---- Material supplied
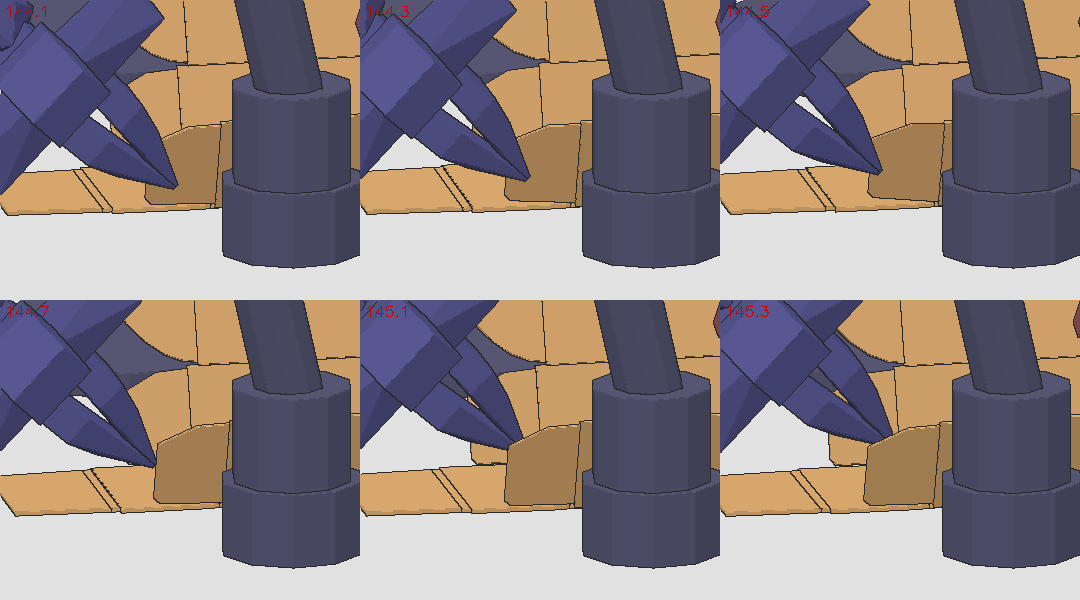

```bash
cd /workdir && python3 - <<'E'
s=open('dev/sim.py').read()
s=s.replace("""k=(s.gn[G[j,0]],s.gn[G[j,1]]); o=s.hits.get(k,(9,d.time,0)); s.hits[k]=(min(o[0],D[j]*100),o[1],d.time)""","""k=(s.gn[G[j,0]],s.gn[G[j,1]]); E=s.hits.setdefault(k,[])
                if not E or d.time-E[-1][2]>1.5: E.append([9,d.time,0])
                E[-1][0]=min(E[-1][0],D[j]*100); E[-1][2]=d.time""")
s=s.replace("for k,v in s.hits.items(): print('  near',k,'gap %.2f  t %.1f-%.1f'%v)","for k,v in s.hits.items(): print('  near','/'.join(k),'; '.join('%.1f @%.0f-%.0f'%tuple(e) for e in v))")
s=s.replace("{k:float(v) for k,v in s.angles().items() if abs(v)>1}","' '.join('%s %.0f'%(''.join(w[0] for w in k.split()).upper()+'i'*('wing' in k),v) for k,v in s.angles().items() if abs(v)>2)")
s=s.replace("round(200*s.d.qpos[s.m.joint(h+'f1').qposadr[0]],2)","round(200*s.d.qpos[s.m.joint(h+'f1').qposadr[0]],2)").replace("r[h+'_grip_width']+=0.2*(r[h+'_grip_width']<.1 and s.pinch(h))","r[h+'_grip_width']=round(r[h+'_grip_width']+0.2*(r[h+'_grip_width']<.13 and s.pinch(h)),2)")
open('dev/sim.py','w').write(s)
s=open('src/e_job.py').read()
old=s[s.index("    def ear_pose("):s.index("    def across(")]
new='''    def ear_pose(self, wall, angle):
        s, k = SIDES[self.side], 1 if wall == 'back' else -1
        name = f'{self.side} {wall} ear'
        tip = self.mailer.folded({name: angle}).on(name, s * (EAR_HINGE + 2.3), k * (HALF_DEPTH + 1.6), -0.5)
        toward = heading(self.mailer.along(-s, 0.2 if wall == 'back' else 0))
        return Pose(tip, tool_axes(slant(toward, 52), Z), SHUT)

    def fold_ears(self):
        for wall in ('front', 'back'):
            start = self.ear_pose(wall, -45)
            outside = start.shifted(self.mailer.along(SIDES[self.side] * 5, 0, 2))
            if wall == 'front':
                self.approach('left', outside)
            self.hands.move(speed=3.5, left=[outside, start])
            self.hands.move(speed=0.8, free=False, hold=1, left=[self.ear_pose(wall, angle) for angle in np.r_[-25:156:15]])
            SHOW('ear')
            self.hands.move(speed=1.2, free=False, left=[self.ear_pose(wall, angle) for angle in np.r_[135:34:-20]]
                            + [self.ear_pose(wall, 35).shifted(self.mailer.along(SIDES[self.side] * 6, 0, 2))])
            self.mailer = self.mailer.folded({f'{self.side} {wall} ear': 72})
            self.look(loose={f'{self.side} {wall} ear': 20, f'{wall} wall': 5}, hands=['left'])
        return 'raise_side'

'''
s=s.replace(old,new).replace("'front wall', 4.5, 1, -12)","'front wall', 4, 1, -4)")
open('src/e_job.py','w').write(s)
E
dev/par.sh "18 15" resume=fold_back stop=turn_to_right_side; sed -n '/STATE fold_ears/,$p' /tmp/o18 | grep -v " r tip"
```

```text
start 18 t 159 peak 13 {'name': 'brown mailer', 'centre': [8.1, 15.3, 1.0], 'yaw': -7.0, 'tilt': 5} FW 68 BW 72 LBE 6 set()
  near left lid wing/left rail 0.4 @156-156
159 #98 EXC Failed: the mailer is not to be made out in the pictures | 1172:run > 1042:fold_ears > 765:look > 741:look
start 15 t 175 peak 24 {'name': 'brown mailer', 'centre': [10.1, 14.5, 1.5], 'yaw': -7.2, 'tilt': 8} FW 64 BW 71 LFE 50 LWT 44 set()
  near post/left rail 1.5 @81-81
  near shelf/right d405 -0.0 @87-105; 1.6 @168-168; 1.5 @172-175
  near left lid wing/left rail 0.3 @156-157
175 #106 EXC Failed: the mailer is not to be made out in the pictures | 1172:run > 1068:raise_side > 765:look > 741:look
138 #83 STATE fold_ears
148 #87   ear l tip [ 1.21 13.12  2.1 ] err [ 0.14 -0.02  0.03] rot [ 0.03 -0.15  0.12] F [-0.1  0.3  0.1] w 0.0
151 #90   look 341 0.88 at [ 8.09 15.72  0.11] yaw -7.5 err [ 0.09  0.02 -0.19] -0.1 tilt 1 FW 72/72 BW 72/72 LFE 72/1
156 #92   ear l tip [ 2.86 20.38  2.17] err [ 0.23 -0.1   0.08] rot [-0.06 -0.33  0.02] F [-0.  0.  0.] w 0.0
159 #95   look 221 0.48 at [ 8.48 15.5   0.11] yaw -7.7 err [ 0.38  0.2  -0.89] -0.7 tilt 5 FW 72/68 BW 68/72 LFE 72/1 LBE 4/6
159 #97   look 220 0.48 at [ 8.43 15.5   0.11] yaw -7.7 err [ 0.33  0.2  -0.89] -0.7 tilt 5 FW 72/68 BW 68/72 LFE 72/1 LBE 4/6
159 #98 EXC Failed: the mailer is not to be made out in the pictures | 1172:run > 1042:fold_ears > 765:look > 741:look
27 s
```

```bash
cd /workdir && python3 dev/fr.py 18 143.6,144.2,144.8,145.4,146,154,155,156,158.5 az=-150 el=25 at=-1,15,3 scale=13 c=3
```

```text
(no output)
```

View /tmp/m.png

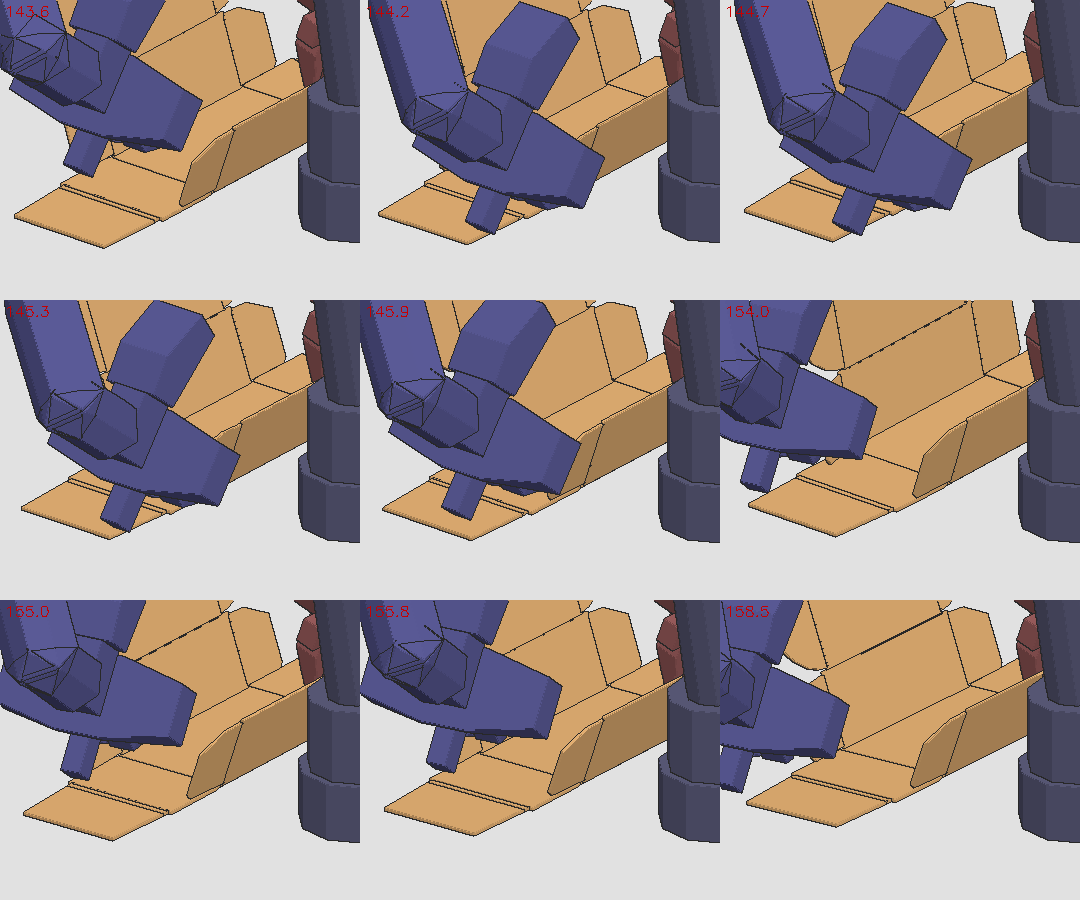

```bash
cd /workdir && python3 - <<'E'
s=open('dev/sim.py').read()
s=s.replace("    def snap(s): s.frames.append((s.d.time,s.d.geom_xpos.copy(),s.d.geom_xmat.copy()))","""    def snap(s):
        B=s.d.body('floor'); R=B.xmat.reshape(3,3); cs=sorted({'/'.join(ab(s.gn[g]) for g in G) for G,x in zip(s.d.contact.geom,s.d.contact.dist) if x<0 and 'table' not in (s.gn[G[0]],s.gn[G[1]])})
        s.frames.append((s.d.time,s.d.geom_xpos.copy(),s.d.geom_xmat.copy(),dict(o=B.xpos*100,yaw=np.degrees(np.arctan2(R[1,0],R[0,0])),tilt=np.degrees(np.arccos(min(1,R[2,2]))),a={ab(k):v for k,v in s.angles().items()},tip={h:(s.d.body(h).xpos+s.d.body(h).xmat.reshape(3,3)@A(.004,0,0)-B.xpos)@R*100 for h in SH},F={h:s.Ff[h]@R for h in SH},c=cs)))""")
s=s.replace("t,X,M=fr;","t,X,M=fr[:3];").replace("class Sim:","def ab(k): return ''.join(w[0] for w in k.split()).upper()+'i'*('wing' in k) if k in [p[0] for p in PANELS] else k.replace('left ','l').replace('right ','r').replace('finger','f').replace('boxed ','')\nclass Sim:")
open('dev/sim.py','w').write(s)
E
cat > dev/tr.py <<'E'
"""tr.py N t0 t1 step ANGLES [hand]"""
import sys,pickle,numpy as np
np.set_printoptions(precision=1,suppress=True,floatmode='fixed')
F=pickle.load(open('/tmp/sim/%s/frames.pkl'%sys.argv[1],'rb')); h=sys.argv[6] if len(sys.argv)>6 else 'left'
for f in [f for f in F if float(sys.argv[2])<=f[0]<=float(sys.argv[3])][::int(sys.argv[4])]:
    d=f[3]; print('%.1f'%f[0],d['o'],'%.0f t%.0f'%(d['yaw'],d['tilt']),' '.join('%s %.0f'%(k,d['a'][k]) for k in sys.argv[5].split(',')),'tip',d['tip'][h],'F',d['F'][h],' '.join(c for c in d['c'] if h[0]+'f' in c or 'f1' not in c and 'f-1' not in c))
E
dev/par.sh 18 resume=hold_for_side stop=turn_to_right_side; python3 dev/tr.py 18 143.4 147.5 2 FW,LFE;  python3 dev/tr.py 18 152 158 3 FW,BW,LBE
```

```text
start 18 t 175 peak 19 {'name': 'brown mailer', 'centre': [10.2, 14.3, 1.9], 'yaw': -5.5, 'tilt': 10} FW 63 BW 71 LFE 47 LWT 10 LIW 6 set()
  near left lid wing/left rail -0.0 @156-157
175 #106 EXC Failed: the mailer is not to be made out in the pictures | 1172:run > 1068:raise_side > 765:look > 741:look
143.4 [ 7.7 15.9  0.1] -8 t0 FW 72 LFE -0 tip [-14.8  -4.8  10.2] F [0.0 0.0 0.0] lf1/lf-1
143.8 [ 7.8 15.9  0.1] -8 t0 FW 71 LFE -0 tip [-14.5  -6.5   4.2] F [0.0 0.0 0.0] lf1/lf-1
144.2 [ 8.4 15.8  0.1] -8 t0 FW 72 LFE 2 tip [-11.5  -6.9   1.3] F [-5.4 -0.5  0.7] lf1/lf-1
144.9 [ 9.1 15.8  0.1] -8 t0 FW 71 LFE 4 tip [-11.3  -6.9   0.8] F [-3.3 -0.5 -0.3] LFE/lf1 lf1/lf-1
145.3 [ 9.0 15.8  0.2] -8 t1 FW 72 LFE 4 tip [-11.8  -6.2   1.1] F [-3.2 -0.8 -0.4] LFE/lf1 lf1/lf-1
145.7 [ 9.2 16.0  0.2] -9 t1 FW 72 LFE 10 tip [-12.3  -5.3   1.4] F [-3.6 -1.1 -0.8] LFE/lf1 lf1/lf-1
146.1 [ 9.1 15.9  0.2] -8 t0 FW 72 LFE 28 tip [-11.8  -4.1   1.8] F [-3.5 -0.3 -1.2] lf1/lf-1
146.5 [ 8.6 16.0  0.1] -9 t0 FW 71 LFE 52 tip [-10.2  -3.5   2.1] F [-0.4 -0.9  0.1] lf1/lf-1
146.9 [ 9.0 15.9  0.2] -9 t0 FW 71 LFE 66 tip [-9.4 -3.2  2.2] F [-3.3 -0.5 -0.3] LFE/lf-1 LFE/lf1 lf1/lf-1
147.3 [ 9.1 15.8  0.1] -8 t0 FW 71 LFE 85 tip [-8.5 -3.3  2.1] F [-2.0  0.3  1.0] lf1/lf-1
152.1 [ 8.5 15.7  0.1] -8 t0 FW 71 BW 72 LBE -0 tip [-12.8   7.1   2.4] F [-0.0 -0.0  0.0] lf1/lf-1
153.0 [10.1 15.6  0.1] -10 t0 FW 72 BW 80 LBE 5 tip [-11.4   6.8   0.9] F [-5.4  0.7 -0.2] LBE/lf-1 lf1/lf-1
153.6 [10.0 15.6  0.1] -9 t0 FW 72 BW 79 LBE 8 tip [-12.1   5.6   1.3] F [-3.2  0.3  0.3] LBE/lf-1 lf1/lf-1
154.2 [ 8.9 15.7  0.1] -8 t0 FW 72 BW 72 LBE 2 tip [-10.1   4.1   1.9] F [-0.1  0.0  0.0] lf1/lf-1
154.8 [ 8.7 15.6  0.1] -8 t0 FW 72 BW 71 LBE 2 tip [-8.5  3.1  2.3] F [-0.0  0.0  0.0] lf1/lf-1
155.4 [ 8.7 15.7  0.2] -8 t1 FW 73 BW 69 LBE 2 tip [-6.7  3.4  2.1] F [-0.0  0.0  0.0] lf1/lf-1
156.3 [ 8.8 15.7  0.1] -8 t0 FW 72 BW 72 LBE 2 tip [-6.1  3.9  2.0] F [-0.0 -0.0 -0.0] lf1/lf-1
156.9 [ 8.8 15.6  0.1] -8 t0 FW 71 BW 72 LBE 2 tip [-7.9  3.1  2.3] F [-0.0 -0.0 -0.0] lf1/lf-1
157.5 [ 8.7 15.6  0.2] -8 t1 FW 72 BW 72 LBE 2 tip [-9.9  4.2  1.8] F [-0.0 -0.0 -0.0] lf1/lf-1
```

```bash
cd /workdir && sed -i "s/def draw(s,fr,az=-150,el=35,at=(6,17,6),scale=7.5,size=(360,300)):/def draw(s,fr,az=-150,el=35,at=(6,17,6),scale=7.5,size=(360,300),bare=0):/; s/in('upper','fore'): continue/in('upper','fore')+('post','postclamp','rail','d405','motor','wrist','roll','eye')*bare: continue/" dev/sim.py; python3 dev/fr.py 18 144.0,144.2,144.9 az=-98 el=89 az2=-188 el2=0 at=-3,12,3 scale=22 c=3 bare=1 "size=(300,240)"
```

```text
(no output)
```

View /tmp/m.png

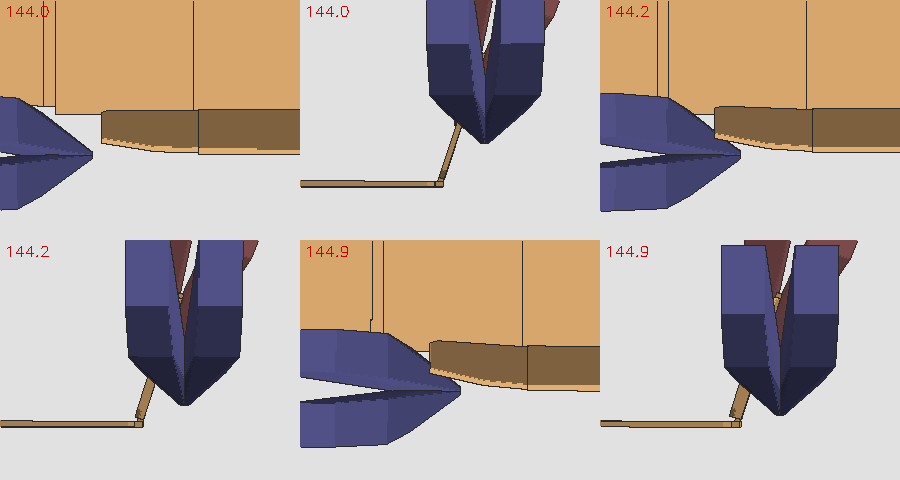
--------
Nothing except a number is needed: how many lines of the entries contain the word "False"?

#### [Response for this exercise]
2